13. The aforesaid decision of the Gujarat High Court in Anarkali Sarabhai’s case (supra) was challenged and this Court in the Anarkali Sarabhaiv. CIT [1997] 224 ITR 422 upheld the High Court’s decision. It had been contended in Anarkali Sarabhai’s case (supra) on behalf of the assessee that reduction of preference share was not a sale or relinquishment of asset and, therefore, no capital gains tax was payable. Repelling this contention, this Court considered the definition of word ‘transfer’ occurring in section 2(47) and reading the same along with section 45, it came to the conclusion that when a preference share is redeemed by a company, what the shareholder does in effect is to sell the share to the company. The company redeems its preference shares only by paying the preference shareholders the value of the shares and taking back the preference shares. It was observed that in effect the company buys back the preference shares from the shareholders. Further, referring to the provisions of the Companies Act, it held that the reduction of preference shares by a company was a sale and would squarely come within the phrase ‘sale, exchange or relinquishment1 of an asset under section 2(47). It was also held that the definition of word ‘transfer’ under section 2(47) was not an exhaustive definition and that sub-section (1) of clause (47) of section 2 implies that parting with any capital asset for gain would be taxable under section 45 of the Act. In this connection, it was noted that when preference shares are redeemed by the company, the shareholder has to abandon or surrender the shares in order to get the amount of money in lieu thereof.

14. In our opinion, the aforesaid decision of this Court in Anarkali Sarabhai’s case (supra) is applicable in the instant case. The only difference in the present case and Anarkali Sarabhai’s case (supra) is that whereas in Anarkali Sarabhai’s case (supra), preference shares were redeemed in entirety, in the present case there has been a reduction in the share capital inasmuch as the company had redeemed its preference share of Rs. 500 to the extent of Rs. 450 per share. The liability of the company in respect of the preference share which was previously to the extent of Rs. 500 now stood reduced to Rs. 50 per share.”

24.3 From the aforesaid facts before the Hon’ble Supreme Court and the decision rendered thereon, it could be seen and there was payment of cash consideration to the existing shareholder pursuant to reduction of share capital, whereas in the instant case, there is absolutely no dispute that the assessee company i.e. Mahindra and Mahindra Ltd., received no consideration on reduction of capital. Hence, the decision relied on the Hon’ble Supreme Court in Kartikeya Sarabhai supra by the Coordinate Bench of Bangalore Tribunal in the case of Jupiter Capital supra is factually distinguishable with that of the assessee herein. We find that in the facts before the Hon’ble Special Bench of Mumbai Tribunal referred supra, there was no receipt of consideration. Needless to mention that the Special Bench decision would have binding precedent over the Division Bench decision. We find that the ld. DRP had followed the aforesaid Special Bench decision which are applicable to the facts of the instant case as narrated hereinabove, on which we do not find any infirmity. No arguments were advanced before us to distinguish the said Special Bench decision either on facts or on law. Hence, we do not deem it fit to interfere in the order of the ld. DRP in this regard. Accordingly, the concise ground No.10 raised by the assessee is dismissed.

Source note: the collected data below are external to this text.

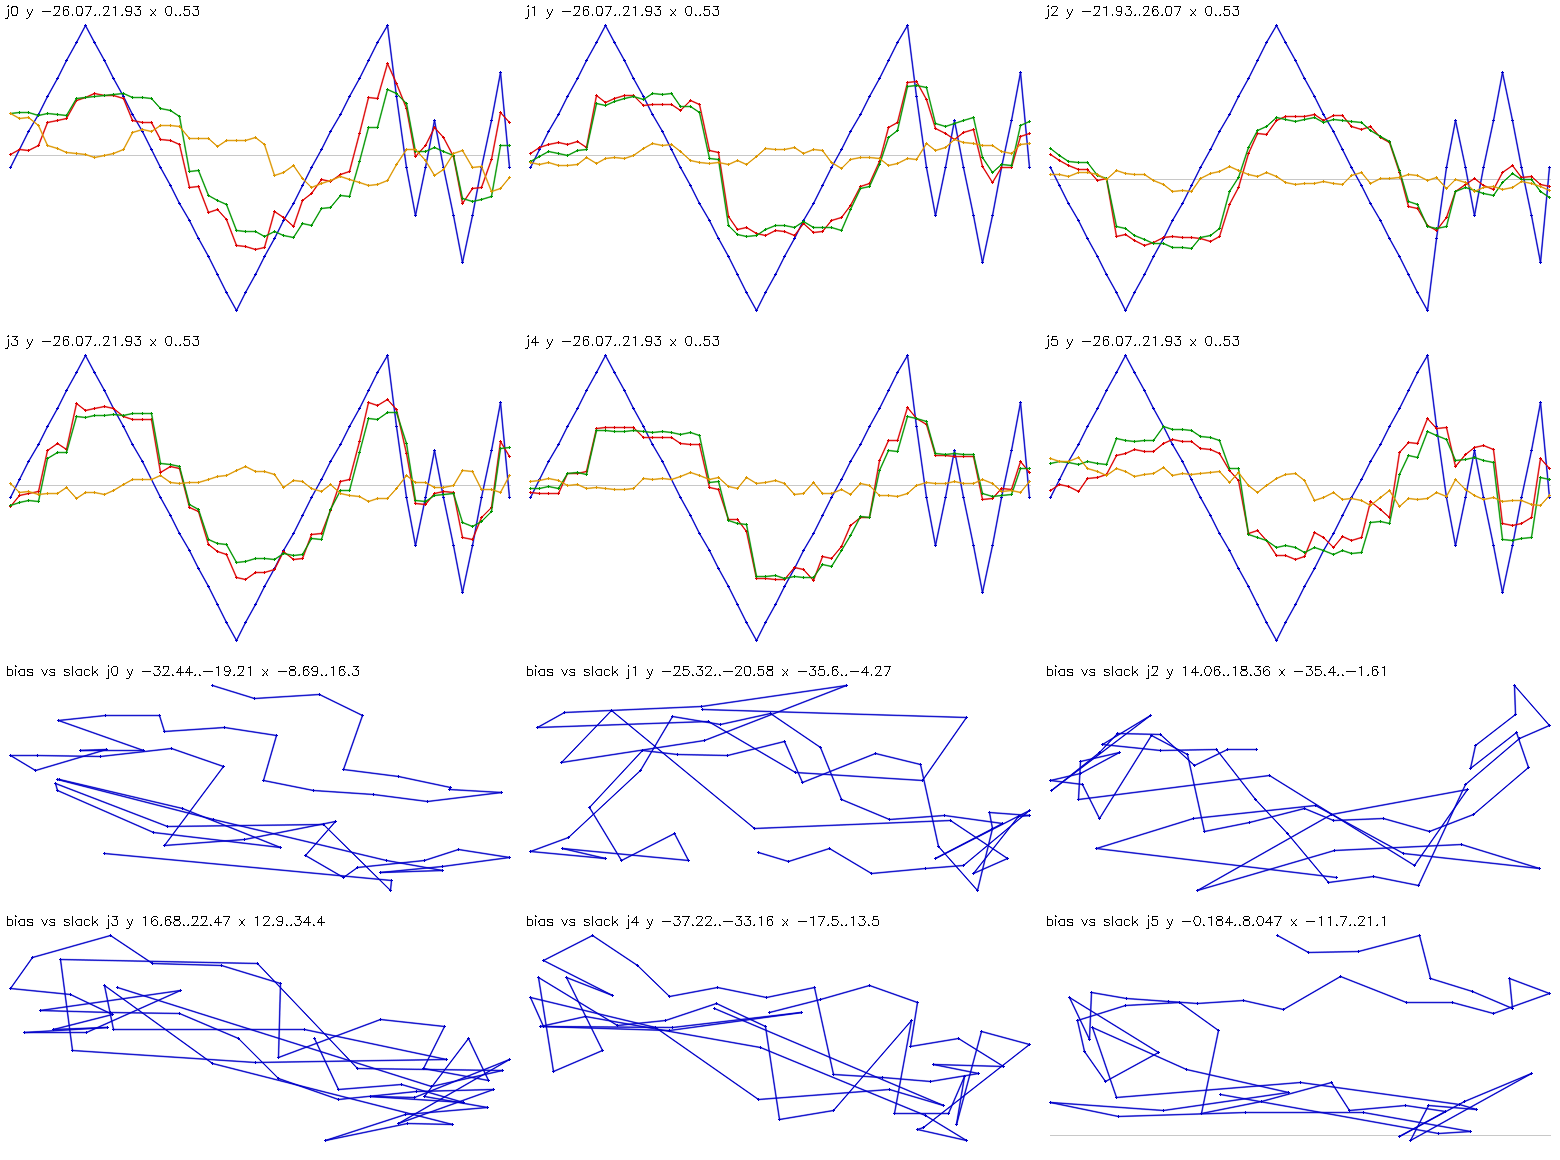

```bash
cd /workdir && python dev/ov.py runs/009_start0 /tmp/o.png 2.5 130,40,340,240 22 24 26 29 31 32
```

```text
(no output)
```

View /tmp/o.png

25. The concise ground No.11 raised by the assessee was stated to be not pressed and accordingly, the same is dismissed as not pressed.

26. We find that the assessee company had raised an additional ground for non-taxability of interest on tax free bonds in the sum of Rs.3,47,19,107 for computation of income for both under normal provisions of the Act as well as in computation of profits u/s.115JB of the Act.

26.1 We have heard rival submissions and perused the materials available on record. At the outset, we find that this additional ground deserves to be admitted as it does not involve verification of the primary facts on record and more especially in view of the undisputed fact that the entire details of interest income had been duly filed before the ld. AO by the assessee during the course of assessment proceedings. Admittedly, the said interest income included interest earned on tax free bonds in the sum of Rs.3,47,19,107/- which is not liable for taxation at all both under normal provisions of the Act as well as in the computation of book profits u/s.115JB of the Act. Merely because, the assessee had erroneously offered the same in the return of income, the same cannot be brought to tax by the revenue. The law is now well settled that only just and right tax should be collected from the right person by the revenue. Hence, we deem it fit and admit the additional ground and direct the ld. AO to reduce the sum of Rs.3,47,19,107/- towards interest income on tax free bonds both under normal provisions of the Act as well as in the computation of book profits u/s.115JB of the Act. We also place reliance on the decision of Hon’ble Jurisdictional High Court in the case of Pruthvi Brokers and Shareholders Pvt. Ltd., reported in 349 ITR 336 (Bom) in support of the proposition. Accordingly, the additional ground No.2 raised by the assessee is allowed.

27. In the result, the appeal of the assessee in ITA No.1449/Mum/2016 for A.Y.2011-12 is partly allowed for statistical purposes.

SA No.462/Mum/2019 (A.Y.2011-12)

28. Since the main appeal is decided, the stay petition preferred by the assessee in SA No.462/Mum/2019 is hereby dismissed as infructuous.

ITA No. 1797/Mum/2016 (A.Y.2011-12) – Revenue Appeal

29. The only issue to be decided in this appeal is as to whether the ld. DRP was justified in holding that the dealer incentive paid by the assessee does not fall within the ambit of provisions of Section 194H of the Act and consequently, no disallowance u/s.40(a)(ia) of the Act could be made thereon.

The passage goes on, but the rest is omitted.